With the development of Otium, an online prose magazine, members of the University community have a new forum to exhibit their creative work. Otium, whose first issue appeared online on March 9, allows writers both inside and outside of the University to publish their work without constraints on length.
Otium was born last October when a group of writers from various fields at the University formed an editorial board. “The idea was to create a place where prose writers could publish University of Chicago work without worrying about length the way other hard copy magazines on campus (Euphony, Aubade) do,” said Sarah Frank, the spring co-coordinator of Otium and a fourth-year in the College studying English Language and Literature. “The internet as a more or less infinite textual space is perfect for us.”
The magazine can be found at otium.uchicago.edu, and publishes monthly, with the second issue coming out on April 9. Officially catalogued in the Library of Congress, Otium uses an online format to bring together works from the University, the city of Chicago, and international writers. Last quarter, the editors of Otium invited Chicago writers to read their work.
According to Frank, the magazine’s perspective on prose is embodied by its title, pronounced “O-tee-um,” a Latin word which refers to the concept of critical ease inherent to the Roman world. Otium’s motto is, “We at Otium contend that good prose evokes otium, the notion connecting play with work, pleasure with critical thinking.” Otium publishes both fiction and nonfiction, including stories, memoirs, plays, and screenplays. The writing is accompanied by photographs, sketches, and graphic art. “We seek to take advantage of the collaborative capabilities of our online format by publishing both images and text in a way that encourages artistic partnership,” Frank said.
The inaugural issue contains seven fiction and two stage pieces, as well as an interview, an html project, and handiwork from two artists. This issue’s writers include Pablo Medina, a Cuban-born author recently reviewed in The New York Times Book Review, Carmen Peláez, star of the independent films “Stroll,” “Houseguest,” and “Last Hand Standing,” and Chicago writers such as Kyle Beachy, E.S. Carroll, Spencer Dew, Tiffany Funk, Merrie Greenfield, Lee Wang, and undergraduate Jeremy Guttman. “The works deal with amazingly diverse subjects, from a Cuban-American woman exploring her heritage in Cuba for the first time, to an excerpt from [William] Veeder’s historical novel that has been decades in the making, to a piece about covert operatives on a mission with a pop-lyric spouting robot,” said Deanna Day, a third-year history concentrator in the College and co-coordinator of Otium.

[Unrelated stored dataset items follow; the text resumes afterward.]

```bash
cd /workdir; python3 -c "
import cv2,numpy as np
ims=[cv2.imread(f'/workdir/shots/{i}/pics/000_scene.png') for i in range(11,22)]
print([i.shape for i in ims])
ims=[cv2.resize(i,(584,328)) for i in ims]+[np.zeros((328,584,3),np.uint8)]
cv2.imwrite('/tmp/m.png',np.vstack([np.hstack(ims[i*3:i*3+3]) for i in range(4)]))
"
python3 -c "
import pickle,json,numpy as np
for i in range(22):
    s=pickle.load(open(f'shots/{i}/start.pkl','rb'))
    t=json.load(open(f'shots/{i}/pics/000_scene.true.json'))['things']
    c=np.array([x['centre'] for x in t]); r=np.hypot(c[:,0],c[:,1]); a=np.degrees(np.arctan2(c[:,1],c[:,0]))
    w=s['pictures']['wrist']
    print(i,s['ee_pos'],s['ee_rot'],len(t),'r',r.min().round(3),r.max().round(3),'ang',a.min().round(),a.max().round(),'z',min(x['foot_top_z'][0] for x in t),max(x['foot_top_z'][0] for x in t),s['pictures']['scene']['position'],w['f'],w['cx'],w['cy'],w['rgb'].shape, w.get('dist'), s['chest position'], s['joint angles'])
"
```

According to Christopher Casebeer, a third-year in the College and Otium’s web designer and programmer, there are no plans for Otium to become a print magazine. Casebeer hopes the online format will increase readability. “Since Otium is online, we reach readers both on and off campus,” Casebeer said. “Otium’s readers can view the magazine in its intended format regardless of where they are when they read the siteand we do get readers from beyond Chicago.”
Though being online may allow people across the globe to read Otium, it may also decrease its visibility on campus, as many students have not yet heard of Otium. “I usually just take publications when I come to eat in the dining hall. I probably would not look at it unless I had a friend in it,” said Walter Grafton, a fourth-year in the College, when asked if he would read the online magazine.
Yihan Fang, a first-year in the College, had not yet heard of the magazine, but said that he would definitely read the magazine online. Whether he would visit it again “depends on whether the content is interesting.”
Some students thought that Otium was a good idea because it offers an opportunity for University students to display their creative work. “By first impressions, Otium seems to be taking both an elegant and expansive approach, especially by drawing from inside and outside the University community. Since we already have a fair showing here of poetry forums and publications, Otium will likely fill a gap for a quality prose format,” said Johanna Magin, a first-year in the College.
“That it is online, I think, makes it perhaps less intimidating for anyone who’s even casually interested in literature,” Magin said.